Its perverse legacy was one of the highest abortion rates in the world, the deaths of thousands of women from illicit (often self-induced) abortions and the filling of orphanages with tens of thousands of unwanted children.
One can easily trace the plot line of her most widely read (translated into more than 40 languages) and award-winning novel, The Handmaid’s Tale, to real historical events. In it, fertile young women are prized, and imprisoned, to bear children for the barren wives of powerful leaders of a dystopian future United States known as the Republic of Gilead.
Atwood emphasizes that nothing in the book is written without historical precedence. “I did not make anything up. These things have been done, somehow, some time, some place,” she told me, ticking off Ceausescu, Nazi Germany’s Lebensborn policy to increase the Aryan population, and a worldwide history of polygamy, including in the U.S.

She noted to her Trinity Audience that current comparisons between her portrayal of women’s subjugation in The Handmaid’s Tale and conservatives’ attempts to restrict women’s reproductive choices are not new; they began when the book was first published more than three decades ago.
“In the U.S., even then, they said, ‘How long have we got?’ Others said, ‘Don’t be silly Margaret, such a thing could never happen in this country,” Atwood says, pausing. “Ah.
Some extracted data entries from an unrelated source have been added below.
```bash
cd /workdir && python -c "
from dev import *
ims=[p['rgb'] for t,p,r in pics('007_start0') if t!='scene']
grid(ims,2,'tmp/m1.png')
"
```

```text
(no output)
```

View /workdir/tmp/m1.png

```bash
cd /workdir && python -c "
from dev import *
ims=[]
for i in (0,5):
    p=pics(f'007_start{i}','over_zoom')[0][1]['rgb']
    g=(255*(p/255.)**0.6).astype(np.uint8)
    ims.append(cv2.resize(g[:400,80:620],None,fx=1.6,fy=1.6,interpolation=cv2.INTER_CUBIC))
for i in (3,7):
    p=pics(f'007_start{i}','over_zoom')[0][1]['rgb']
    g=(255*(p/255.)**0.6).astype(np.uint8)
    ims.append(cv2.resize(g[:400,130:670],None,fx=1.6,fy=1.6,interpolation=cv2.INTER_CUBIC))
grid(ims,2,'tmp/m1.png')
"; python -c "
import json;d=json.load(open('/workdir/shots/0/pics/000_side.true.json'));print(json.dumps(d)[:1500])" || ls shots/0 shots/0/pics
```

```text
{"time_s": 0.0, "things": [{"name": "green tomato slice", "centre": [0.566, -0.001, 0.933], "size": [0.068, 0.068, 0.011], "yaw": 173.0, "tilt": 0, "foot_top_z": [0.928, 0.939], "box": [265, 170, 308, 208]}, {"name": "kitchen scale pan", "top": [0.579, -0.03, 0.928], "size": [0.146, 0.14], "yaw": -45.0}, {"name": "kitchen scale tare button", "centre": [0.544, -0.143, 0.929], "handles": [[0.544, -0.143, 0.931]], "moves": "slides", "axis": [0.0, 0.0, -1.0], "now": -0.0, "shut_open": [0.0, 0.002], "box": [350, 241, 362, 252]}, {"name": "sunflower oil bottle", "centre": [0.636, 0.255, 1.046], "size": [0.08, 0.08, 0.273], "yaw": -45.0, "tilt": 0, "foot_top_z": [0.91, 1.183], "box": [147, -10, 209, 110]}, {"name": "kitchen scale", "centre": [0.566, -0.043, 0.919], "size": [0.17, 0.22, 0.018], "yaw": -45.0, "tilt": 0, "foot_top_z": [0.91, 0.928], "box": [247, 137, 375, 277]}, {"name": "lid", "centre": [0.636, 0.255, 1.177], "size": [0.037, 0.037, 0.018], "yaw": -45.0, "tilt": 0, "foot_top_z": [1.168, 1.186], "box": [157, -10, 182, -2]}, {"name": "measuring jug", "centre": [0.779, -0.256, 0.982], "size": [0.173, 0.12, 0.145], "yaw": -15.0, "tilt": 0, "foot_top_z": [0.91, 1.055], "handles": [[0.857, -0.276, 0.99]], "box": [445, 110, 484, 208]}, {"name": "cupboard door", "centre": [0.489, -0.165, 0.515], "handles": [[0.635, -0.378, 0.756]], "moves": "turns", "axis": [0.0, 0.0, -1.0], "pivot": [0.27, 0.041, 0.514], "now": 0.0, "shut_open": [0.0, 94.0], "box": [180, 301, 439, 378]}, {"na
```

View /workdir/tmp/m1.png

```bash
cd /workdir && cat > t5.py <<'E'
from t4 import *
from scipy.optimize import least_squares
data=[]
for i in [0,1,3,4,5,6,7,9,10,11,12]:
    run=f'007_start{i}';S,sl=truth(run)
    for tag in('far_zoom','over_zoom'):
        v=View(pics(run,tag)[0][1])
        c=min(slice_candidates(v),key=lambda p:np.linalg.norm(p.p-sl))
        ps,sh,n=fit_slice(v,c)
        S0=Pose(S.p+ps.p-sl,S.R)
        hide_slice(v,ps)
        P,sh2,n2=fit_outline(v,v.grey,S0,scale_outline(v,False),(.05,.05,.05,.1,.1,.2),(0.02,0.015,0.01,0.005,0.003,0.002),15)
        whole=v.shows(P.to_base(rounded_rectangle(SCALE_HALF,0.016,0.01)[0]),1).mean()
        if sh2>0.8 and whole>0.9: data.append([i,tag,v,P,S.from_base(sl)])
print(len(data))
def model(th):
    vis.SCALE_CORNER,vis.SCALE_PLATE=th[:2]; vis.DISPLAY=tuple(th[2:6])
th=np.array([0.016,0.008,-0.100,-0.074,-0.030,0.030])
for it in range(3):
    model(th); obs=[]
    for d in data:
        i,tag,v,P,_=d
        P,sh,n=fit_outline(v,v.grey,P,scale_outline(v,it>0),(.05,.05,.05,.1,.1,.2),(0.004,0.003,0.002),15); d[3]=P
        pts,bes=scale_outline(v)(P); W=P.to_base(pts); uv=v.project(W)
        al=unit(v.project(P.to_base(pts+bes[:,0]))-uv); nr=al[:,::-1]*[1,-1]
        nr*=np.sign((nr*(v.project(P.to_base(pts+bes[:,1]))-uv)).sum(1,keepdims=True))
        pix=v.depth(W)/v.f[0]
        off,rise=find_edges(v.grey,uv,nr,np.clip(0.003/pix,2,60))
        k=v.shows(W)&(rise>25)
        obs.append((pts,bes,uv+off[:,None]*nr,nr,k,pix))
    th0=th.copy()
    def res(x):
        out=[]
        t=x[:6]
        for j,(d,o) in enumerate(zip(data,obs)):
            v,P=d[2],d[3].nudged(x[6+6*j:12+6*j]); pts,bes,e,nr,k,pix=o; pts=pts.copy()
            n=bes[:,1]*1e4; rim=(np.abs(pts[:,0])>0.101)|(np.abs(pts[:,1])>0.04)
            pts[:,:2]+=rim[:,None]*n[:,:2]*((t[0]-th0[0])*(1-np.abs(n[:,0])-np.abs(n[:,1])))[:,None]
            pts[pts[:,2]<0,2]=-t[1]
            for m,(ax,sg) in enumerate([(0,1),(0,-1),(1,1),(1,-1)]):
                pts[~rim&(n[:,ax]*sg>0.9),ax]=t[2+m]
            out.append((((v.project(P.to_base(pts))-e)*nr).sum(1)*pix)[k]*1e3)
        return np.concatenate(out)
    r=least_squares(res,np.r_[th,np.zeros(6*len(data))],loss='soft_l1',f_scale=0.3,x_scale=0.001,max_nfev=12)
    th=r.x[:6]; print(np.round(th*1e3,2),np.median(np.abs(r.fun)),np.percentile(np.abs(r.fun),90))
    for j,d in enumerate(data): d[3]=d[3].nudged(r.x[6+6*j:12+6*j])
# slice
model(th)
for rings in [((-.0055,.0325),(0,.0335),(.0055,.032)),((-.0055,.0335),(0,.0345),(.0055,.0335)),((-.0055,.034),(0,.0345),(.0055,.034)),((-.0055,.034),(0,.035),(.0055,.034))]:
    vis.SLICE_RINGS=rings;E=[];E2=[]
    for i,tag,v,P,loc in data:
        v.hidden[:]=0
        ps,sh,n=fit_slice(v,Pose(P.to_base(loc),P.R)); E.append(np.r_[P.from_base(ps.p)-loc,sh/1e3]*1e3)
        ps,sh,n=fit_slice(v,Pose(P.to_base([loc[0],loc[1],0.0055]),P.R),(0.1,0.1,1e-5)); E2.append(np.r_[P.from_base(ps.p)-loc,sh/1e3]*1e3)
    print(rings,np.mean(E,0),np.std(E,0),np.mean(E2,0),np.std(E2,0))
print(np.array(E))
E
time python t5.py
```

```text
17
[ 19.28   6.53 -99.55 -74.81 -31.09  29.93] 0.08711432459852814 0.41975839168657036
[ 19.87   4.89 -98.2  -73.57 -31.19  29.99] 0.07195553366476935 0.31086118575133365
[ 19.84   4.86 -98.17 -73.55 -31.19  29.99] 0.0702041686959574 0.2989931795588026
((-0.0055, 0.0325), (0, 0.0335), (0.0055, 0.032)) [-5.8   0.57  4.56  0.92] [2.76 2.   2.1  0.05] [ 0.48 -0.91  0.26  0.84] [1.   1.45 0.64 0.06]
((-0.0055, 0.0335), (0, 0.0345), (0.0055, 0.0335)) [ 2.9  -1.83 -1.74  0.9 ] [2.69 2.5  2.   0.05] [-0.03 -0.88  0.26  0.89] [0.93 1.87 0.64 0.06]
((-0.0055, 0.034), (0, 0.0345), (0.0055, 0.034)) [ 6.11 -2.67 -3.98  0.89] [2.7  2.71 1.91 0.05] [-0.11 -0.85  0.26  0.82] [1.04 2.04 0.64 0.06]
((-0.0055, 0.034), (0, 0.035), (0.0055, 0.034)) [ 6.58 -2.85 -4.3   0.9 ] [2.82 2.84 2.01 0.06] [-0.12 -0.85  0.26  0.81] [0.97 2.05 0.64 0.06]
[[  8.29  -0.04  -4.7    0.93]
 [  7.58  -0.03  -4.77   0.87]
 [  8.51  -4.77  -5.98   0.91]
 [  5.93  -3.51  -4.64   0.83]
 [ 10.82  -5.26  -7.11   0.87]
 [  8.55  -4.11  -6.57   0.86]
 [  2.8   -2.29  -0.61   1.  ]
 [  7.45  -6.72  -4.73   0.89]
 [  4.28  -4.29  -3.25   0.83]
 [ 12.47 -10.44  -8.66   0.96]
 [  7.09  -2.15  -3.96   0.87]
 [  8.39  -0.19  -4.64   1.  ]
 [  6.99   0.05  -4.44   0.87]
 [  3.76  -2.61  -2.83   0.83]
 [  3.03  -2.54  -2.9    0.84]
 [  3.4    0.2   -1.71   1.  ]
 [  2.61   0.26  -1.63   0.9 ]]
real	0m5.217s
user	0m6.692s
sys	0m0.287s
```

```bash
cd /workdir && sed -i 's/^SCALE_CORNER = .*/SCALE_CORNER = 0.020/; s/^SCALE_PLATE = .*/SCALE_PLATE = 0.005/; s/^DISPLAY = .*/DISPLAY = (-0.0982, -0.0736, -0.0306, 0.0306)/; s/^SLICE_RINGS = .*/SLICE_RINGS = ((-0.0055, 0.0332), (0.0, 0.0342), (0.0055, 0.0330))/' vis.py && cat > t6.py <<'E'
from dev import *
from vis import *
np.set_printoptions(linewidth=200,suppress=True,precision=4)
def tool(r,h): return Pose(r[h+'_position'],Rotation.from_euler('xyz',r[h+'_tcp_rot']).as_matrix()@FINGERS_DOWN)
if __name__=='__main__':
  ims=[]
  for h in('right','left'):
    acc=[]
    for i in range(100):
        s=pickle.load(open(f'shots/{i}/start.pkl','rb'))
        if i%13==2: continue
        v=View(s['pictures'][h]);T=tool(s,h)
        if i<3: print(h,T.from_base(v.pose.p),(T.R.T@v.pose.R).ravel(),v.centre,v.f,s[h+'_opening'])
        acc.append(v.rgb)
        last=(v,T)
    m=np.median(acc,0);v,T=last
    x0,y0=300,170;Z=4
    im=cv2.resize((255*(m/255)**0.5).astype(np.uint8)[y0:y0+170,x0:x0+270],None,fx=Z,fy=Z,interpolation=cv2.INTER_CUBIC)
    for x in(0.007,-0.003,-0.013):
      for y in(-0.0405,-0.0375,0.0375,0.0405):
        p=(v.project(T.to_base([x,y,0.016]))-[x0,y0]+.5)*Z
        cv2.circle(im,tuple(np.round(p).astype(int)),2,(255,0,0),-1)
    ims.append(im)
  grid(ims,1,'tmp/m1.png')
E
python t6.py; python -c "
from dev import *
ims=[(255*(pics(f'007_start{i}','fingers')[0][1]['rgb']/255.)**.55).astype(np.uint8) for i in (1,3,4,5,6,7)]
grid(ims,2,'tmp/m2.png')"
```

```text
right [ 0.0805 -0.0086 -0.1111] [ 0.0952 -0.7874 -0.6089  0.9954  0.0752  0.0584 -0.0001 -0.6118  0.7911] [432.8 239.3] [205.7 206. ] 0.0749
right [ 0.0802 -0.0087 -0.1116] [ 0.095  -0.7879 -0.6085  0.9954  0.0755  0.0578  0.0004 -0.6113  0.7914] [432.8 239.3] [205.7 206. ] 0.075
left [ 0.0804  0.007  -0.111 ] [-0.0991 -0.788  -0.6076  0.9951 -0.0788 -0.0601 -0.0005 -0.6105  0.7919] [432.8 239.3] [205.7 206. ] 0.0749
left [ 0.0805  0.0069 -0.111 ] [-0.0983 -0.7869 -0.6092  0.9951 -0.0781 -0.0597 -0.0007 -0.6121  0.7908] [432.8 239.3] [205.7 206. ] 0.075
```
Yes.”
“The constitution hangs between you and totalitarianism,” she continued. “There have to be just laws … enforced by a judiciary that is separate from the government in power… Otherwise you’re not going to be in a democracy anymore.”
But Atwood is not without hope. In the core values of the #MeToo movement, for example, particularly if it leads to systemic changes in law and institutions. And in a growing, passionate response by American students to the fatal shootings of 17 people at Marjory Stoneman Douglas High School in Parkland, Florida, last month.
“It’s the kids taking the banner and demanding change. That’s what’s changing it,” she said.
She is a novelist who eschews easy answers, however, so she leaves a listener with a last thought, one reflecting a hint of skepticism as a hedge against history and human behavior.
“The question is,” she asks, referring to students’ movement (or any social movement, really), “will it last?”
Predictably, perhaps, Atwood avoids simple conclusions. Although different from the president, she, too, is an “inexhaustible subject.”